Eine Lösung dafür hat man mit dem internen Kommando eval.
eval wird mit einem nachfolgenden Kommando aufgerufen, und läßt das ihm übergebene Kommando ein zweites Mal durch die obige command expansion laufen, führt dann das Kommando aus, und liefert selbst den Rückgabewert des Kommandos zurück.

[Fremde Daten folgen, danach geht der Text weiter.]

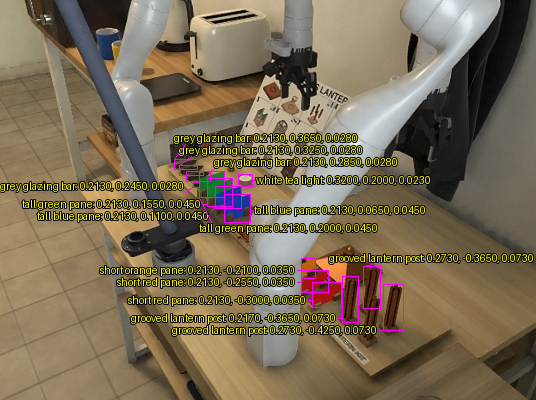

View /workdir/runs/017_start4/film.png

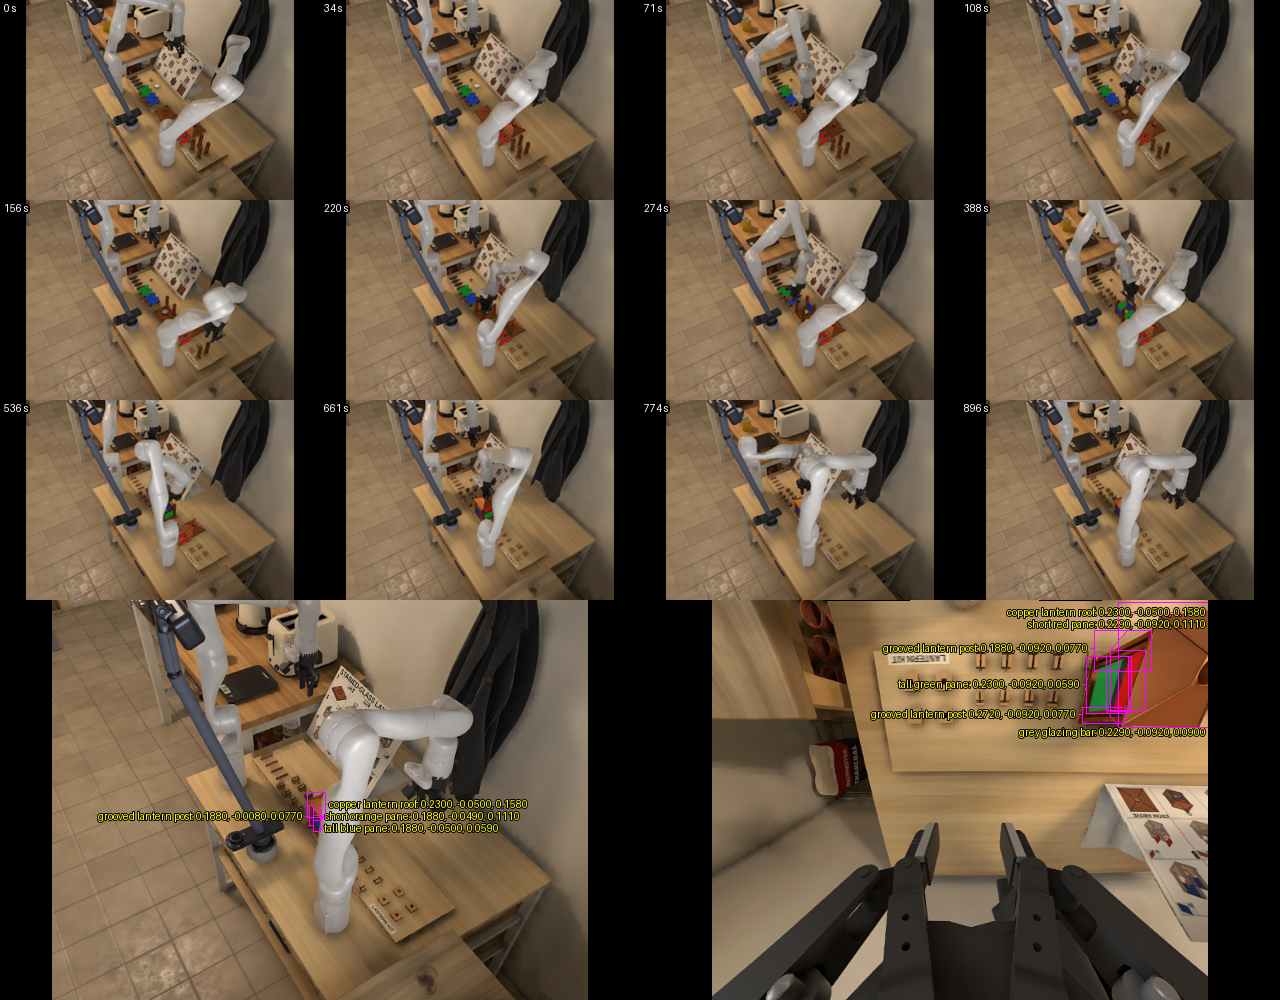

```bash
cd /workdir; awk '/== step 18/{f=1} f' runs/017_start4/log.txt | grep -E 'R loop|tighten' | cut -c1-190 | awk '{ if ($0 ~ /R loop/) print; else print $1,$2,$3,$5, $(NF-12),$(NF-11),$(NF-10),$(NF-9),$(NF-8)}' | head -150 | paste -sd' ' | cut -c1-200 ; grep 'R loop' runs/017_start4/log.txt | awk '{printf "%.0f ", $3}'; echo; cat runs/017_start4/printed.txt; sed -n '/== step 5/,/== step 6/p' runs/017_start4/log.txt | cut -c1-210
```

Diesen Mechanismus kann man auch mehrfach anwenden: Wenn
ein Kommando einmal die Ersetzung durchläuft, dann führt
eval
Kommando zu einer doppelten Ersetzung, und
eval eval
Kommando zu einer dreifachen.
klaus@aw35:~ >
set wer würmer hat ist nie allein
klaus@aw35:~ >
i=2
klaus@aw35:~ >
echo \$$i
$2
klaus@aw35:~ >
echo $$i
783i
klaus@aw35:~ >
echo ${$i}
bash: ${$i}: bad substitution
klaus@aw35:~ >
eval echo \${$i}
würmer
\$$i
) bringt nicht das erhoffte Ergebnis: \$
wird zwar zu einem
einzelnen Dollarzeichen, und das folgende $i
zu einer 2 expandiert. Es fehlt aber daran, das
resultierende $2
nochmals auszuwerten. Stattdessen wird $2
ausgegeben.
Im zweiten Versuch hat man mit $$i
auch nicht mehr Glück: $$
wird durch die aktuelle process id der Shell ersetzt (hier:
783), und mit einem nachfolgenden i ausgegeben.
Der dritte Versuch (${$i}
) bringt einen auch nicht weiter: das
resultierende ${2}
ist nach der Ersetzung von
Parametern ein ungültiger Ausdruck.
Freude kommt erst beim letzten Versuch auf: durch das eval wird
das ganze Kommando zweimal durch die command expansion
geschickt, bevor es ausgeführt wird. Beim ersten Durchlauf läßt
man $i
zu einer 2 expandieren, und beim zweiten Durchlauf mit einem
vorangestellten $
zum Wert des zweiten Positionsparameters (würmer
). Damit dieses
vorangestellte Dollarzeichen aber überhaupt unbeschadet die erste
Ersetzung übersteht, muß man einen back slash (\
)
voranstellen. Beim ersten Ersetzen wird also \$
zu einem
Dollarzeichen, und $i
zu einer 2. Beim zweiten Ersetzen entsteht aus dem dann
vorliegenden ${2}
tatsächlich der Wert der Variablen, nämlich würmer
.
Die Angabe der geschweiften Klammern ist hier übrigens nicht nötig;
das Kommando eval echo \$$i
ist gleichwertig, und funktioniert im Gegensatz zu der Lösung mit
Klammern nicht nur in der bash, sondern auch mit der
Bourne-Shell (/bin/sh).
Ich finde aber die Version mit Klammern verständlicher3.6.